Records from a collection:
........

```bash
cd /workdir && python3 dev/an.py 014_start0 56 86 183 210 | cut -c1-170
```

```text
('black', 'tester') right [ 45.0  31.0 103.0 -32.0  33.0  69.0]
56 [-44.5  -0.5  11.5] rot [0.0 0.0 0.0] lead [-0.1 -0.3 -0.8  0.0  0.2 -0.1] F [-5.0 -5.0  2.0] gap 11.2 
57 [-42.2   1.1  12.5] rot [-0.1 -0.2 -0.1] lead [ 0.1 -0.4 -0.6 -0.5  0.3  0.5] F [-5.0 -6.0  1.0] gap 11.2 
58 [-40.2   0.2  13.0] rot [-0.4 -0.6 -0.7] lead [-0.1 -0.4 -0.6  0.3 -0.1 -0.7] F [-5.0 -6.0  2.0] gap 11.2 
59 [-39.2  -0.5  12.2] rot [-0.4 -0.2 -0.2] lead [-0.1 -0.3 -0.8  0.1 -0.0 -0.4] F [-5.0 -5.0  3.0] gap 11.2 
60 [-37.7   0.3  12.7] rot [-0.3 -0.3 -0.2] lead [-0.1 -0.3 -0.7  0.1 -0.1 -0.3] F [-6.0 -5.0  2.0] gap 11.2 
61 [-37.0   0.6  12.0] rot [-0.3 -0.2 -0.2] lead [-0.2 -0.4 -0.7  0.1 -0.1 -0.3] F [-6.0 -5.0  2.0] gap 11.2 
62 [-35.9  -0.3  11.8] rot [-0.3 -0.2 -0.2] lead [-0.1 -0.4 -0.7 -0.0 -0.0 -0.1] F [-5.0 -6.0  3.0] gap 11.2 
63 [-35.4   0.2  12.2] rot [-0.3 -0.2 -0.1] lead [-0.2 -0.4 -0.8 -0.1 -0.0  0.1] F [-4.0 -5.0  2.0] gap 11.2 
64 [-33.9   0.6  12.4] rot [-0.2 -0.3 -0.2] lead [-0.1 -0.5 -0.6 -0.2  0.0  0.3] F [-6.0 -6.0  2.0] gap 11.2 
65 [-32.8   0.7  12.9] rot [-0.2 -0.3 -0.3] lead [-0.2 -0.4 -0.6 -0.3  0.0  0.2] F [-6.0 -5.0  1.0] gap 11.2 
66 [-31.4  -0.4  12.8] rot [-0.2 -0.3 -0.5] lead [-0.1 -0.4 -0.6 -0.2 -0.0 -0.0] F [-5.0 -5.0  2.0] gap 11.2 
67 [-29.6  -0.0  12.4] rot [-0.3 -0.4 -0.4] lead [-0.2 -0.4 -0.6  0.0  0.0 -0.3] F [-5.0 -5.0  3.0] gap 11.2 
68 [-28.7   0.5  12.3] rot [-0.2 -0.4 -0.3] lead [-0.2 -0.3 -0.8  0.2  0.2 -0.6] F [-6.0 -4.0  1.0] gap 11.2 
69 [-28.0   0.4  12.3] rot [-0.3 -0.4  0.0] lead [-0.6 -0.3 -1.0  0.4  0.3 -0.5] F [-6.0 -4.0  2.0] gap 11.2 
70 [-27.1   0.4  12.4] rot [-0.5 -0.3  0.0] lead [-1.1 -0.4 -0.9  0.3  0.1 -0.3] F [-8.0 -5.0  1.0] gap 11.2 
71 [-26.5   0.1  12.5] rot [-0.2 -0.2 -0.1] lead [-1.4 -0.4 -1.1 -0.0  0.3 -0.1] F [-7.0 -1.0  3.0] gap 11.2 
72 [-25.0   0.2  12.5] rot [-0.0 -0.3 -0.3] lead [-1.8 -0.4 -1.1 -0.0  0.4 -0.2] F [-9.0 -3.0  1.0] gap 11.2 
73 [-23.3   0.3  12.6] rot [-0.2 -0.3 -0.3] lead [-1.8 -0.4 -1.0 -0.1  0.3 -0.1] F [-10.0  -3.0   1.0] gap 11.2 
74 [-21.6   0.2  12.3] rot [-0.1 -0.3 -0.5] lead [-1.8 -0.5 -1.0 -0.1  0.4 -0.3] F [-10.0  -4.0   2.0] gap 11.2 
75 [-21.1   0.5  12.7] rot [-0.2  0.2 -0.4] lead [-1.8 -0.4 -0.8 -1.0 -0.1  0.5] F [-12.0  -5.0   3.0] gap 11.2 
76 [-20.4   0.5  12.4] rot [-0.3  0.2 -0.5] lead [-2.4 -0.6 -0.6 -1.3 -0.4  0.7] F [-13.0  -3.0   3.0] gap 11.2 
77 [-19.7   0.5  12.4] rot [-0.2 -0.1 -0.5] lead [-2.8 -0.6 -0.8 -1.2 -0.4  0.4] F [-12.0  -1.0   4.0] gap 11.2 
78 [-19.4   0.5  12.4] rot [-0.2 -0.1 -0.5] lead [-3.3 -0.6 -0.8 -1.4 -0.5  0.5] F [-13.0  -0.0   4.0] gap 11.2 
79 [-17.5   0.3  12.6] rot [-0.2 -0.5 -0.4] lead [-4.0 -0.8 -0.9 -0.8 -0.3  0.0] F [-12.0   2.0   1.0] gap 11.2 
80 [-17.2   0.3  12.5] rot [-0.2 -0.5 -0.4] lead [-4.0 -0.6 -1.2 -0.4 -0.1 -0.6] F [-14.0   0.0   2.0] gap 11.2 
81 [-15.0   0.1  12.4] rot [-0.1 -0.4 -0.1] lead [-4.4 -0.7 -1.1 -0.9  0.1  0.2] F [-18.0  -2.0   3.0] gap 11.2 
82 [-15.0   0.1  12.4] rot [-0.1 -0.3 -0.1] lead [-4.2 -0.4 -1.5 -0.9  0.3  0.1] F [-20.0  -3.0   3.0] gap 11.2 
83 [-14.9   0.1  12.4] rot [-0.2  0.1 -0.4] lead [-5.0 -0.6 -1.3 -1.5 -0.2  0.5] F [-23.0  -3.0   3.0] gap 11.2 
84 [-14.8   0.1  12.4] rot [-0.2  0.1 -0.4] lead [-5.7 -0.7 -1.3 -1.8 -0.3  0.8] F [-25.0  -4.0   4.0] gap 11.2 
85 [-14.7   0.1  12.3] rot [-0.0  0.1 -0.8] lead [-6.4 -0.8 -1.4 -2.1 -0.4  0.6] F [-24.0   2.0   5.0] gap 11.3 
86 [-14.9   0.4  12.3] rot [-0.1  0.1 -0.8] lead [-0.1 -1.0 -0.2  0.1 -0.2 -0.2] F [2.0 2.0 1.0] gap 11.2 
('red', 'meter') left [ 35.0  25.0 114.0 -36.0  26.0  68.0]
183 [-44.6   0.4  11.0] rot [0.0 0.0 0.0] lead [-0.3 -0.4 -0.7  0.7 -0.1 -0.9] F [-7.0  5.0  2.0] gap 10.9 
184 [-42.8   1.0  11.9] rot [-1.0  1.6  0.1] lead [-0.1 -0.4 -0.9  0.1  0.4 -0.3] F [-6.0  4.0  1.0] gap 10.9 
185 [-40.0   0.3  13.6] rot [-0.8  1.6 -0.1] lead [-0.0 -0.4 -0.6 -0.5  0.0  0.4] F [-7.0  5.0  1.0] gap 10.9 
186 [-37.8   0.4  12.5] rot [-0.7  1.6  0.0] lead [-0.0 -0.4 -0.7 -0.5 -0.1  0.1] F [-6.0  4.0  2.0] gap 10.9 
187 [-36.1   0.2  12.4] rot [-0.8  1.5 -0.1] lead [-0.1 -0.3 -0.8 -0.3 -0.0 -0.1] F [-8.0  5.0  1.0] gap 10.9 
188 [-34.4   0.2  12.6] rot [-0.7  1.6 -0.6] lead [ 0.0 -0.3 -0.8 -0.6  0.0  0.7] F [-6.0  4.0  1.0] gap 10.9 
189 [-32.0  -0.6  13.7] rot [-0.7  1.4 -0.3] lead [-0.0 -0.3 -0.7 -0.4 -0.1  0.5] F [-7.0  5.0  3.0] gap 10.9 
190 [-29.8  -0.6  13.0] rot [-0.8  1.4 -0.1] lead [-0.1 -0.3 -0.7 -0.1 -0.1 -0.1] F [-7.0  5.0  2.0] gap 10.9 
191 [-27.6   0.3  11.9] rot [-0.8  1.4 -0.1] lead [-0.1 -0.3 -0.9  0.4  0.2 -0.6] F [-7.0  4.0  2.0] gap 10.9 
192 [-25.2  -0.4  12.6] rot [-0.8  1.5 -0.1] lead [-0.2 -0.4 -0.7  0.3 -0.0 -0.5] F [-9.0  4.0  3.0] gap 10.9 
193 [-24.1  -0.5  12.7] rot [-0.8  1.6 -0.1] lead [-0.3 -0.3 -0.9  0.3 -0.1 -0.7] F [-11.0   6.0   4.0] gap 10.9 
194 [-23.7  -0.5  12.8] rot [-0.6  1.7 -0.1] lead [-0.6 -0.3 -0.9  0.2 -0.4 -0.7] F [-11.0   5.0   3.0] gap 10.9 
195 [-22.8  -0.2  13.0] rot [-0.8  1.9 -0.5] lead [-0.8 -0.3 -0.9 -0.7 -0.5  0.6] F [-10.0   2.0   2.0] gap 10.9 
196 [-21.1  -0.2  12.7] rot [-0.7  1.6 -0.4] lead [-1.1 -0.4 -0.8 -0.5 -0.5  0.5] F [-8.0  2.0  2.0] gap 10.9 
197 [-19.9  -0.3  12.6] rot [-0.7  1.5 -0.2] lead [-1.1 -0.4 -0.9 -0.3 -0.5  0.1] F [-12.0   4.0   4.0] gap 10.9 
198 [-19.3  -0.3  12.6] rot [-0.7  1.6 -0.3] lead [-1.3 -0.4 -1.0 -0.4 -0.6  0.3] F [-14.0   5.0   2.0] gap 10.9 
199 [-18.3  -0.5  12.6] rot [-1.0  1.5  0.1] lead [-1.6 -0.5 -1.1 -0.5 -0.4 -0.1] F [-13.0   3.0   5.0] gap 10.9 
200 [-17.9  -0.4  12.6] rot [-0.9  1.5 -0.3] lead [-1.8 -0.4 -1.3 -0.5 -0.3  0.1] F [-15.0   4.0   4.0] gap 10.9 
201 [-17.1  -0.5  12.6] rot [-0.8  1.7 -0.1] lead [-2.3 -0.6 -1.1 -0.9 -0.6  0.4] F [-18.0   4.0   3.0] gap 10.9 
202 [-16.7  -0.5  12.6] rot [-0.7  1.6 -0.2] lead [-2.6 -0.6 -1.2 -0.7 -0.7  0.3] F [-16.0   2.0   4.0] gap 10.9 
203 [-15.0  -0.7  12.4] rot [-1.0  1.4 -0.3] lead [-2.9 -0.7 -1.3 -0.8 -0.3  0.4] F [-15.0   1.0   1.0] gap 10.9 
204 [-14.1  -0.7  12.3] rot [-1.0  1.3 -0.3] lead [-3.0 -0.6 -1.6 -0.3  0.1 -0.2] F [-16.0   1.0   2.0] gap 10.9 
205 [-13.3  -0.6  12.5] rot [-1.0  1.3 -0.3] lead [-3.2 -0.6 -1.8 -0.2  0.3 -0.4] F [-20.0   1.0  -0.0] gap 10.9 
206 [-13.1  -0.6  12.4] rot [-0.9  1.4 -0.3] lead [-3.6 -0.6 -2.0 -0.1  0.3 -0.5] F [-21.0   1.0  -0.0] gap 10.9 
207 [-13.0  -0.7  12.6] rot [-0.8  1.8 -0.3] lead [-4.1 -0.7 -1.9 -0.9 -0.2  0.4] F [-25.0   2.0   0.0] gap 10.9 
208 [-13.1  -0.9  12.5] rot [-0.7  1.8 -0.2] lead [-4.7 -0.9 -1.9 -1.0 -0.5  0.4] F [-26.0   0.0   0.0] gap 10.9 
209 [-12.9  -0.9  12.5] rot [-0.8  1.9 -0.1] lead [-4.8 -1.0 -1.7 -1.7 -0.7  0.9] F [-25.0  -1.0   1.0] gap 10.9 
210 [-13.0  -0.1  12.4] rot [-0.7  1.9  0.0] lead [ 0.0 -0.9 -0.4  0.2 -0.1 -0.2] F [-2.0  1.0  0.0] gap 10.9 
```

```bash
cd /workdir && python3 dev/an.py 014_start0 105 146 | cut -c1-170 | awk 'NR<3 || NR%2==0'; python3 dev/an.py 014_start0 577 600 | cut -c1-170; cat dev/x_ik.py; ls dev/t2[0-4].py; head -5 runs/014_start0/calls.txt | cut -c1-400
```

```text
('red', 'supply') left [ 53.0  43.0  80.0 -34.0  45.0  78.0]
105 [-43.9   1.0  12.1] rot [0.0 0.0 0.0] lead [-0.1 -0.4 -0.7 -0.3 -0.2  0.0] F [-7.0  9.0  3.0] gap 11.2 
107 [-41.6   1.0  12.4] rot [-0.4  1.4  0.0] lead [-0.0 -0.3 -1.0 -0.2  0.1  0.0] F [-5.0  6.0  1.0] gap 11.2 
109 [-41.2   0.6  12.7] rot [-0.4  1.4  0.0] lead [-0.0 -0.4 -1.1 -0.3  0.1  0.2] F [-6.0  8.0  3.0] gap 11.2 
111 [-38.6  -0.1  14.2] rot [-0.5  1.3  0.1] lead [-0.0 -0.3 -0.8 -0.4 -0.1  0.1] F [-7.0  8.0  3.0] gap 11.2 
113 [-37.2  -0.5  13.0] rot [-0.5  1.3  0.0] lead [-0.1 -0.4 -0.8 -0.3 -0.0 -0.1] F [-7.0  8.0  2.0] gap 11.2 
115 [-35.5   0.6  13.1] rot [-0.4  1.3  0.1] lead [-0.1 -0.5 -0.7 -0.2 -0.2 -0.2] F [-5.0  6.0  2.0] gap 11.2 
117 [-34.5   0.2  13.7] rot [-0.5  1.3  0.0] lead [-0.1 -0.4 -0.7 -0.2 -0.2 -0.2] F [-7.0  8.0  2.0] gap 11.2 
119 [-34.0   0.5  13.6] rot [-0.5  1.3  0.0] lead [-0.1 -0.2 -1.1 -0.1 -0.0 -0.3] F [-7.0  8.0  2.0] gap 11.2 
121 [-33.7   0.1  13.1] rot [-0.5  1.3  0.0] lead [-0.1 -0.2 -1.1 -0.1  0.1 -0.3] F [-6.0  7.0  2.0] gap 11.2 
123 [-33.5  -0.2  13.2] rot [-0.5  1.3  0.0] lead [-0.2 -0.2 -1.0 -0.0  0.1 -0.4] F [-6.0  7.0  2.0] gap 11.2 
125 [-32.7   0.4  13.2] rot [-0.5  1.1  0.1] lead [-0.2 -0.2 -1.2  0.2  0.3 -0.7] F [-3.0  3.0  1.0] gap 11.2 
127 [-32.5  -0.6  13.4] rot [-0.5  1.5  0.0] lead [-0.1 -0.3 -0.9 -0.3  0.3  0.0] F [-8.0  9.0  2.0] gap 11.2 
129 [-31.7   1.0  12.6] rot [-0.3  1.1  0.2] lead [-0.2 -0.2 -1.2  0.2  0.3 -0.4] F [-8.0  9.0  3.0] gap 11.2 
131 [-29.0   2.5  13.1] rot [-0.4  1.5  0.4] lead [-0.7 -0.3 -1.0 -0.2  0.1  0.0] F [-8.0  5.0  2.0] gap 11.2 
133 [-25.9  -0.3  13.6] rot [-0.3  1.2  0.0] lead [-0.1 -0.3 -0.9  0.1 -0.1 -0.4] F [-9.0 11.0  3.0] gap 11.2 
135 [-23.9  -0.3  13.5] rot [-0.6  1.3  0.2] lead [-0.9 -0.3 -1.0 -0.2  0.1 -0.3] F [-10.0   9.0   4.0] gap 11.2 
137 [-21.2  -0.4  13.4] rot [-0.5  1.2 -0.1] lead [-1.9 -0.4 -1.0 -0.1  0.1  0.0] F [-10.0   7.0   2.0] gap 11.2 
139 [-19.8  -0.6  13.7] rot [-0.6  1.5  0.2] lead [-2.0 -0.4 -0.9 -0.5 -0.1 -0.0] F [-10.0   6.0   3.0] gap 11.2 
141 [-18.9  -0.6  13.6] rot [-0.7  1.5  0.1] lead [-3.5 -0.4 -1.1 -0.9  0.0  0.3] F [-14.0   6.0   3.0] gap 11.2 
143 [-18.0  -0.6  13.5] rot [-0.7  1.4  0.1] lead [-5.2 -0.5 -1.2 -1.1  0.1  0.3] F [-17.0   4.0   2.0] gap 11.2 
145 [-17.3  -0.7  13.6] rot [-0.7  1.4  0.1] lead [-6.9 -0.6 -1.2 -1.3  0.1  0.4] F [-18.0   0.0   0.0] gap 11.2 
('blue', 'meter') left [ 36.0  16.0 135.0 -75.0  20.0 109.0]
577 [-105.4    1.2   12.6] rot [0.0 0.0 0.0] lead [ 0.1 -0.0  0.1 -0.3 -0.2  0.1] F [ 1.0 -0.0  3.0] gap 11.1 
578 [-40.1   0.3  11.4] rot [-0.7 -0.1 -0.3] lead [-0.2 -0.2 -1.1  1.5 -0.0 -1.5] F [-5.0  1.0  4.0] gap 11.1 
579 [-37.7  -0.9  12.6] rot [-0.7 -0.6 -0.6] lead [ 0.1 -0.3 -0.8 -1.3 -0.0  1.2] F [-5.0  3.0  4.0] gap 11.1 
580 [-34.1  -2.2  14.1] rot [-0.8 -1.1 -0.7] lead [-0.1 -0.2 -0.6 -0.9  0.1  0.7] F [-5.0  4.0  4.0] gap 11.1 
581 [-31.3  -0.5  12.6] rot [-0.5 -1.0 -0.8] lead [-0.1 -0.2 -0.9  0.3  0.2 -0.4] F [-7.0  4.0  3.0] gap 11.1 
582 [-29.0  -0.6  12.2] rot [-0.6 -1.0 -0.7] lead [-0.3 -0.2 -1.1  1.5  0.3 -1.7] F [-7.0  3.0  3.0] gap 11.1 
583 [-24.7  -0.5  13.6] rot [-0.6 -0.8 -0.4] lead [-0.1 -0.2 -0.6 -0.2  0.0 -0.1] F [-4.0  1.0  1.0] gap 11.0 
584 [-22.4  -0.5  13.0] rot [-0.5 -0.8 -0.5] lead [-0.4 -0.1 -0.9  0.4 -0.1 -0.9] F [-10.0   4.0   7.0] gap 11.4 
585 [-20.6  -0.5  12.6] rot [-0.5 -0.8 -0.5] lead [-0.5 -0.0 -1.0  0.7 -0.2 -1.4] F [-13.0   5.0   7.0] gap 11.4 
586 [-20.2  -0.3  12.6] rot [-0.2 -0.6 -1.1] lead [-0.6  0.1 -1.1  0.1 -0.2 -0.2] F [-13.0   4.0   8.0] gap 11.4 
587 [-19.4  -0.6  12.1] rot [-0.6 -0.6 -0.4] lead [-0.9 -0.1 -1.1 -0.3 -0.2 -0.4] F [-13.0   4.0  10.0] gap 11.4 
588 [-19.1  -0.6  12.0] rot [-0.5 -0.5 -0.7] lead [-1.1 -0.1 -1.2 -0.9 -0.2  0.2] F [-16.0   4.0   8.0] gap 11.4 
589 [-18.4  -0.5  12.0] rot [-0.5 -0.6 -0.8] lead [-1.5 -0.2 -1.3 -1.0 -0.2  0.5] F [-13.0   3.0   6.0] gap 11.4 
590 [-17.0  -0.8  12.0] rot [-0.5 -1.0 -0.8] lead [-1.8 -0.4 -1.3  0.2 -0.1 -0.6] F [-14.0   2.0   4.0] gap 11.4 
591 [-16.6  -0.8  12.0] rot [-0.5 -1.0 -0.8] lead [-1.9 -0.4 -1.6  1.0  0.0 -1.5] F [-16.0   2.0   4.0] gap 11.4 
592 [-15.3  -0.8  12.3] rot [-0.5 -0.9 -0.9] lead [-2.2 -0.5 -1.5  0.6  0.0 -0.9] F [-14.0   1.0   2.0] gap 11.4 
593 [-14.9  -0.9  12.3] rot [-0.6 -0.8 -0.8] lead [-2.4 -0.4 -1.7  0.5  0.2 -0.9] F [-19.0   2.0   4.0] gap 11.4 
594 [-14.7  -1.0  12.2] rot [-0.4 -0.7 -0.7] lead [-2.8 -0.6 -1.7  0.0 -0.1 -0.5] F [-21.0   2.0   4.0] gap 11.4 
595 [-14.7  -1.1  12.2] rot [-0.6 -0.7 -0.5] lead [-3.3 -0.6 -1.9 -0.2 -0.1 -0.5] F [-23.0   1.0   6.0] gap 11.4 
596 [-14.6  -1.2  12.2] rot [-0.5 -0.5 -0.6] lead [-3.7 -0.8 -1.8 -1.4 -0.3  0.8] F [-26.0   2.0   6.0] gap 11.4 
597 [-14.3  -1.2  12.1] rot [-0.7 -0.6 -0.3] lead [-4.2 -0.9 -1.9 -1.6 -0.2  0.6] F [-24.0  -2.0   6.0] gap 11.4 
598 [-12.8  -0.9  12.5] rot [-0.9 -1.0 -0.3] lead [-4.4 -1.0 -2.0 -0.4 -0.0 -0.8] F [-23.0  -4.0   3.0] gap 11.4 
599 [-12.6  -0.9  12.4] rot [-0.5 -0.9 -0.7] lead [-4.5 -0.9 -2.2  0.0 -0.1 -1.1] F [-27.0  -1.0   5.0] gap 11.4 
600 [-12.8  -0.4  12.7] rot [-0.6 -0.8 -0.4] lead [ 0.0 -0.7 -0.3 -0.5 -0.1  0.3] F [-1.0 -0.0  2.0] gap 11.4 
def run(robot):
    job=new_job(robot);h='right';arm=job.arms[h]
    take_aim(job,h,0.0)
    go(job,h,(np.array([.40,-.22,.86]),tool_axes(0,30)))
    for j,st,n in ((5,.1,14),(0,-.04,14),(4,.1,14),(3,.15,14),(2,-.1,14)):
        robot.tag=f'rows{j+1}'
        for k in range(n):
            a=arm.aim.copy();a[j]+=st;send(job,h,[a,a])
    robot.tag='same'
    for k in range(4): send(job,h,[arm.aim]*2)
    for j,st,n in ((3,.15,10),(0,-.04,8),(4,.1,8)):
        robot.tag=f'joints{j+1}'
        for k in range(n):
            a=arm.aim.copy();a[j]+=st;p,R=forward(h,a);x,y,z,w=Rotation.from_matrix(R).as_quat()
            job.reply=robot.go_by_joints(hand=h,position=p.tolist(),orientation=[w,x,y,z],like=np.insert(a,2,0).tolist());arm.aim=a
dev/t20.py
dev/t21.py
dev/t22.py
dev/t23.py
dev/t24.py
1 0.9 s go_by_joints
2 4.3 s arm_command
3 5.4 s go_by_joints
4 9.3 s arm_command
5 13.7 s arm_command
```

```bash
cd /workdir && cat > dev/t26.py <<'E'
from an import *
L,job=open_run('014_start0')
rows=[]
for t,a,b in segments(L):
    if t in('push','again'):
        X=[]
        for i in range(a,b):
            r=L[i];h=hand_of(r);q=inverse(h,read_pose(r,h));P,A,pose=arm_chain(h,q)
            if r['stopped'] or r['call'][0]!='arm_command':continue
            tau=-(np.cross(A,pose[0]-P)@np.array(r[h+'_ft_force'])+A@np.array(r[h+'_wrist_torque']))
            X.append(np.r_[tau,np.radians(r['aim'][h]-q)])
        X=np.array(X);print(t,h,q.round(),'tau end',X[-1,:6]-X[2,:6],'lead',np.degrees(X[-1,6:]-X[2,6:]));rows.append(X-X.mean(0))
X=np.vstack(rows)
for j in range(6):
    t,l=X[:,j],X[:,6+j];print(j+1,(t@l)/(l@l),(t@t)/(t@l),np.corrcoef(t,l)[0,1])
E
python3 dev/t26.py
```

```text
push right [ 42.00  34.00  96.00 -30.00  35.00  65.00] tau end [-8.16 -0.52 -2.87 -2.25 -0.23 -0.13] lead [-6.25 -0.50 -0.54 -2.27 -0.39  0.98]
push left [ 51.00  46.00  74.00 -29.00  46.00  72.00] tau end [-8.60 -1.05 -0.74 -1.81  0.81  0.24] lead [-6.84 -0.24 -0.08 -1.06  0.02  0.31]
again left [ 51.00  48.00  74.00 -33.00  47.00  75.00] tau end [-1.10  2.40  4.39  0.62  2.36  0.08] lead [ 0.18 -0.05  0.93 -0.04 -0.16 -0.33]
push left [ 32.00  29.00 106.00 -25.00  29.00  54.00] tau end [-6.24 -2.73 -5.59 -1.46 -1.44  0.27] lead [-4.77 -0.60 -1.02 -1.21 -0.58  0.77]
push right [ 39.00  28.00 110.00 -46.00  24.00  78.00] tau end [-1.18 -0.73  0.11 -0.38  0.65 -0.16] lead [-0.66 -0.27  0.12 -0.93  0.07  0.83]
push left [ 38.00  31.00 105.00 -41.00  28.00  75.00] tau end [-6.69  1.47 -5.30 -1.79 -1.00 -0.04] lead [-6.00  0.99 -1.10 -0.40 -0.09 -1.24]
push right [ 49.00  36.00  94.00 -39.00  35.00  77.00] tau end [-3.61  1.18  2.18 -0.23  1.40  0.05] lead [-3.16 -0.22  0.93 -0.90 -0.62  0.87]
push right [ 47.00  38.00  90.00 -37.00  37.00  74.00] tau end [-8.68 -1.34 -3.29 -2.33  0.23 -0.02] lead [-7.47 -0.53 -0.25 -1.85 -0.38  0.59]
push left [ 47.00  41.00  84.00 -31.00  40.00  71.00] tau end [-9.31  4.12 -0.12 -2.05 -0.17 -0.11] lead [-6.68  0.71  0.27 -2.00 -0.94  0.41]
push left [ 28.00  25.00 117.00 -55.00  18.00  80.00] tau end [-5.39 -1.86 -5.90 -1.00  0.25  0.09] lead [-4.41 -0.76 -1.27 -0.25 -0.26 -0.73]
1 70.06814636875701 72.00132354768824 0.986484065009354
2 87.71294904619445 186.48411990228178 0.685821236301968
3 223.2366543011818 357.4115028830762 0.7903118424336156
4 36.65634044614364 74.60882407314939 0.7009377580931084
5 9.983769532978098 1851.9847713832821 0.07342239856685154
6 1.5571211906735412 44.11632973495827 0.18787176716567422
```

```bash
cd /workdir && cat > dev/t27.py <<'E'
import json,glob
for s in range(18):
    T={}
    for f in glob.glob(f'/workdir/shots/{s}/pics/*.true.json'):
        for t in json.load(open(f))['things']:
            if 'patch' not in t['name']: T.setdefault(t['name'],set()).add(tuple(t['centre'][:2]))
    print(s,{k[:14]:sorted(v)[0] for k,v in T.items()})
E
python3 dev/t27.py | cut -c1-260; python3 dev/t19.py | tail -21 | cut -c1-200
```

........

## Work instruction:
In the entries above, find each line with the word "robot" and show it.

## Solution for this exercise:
def run(robot):
    job=new_job(robot);h='right';arm=job.arms[h]
        robot.tag=f'rows{j+1}'
    robot.tag='same'
        robot.tag=f'joints{j+1}'
            job.reply=robot.go_by_joints(hand=h,position=p.tolist(),orientation=[w,x,y,z],like=np.insert(a,2,0).tolist());arm.aim=a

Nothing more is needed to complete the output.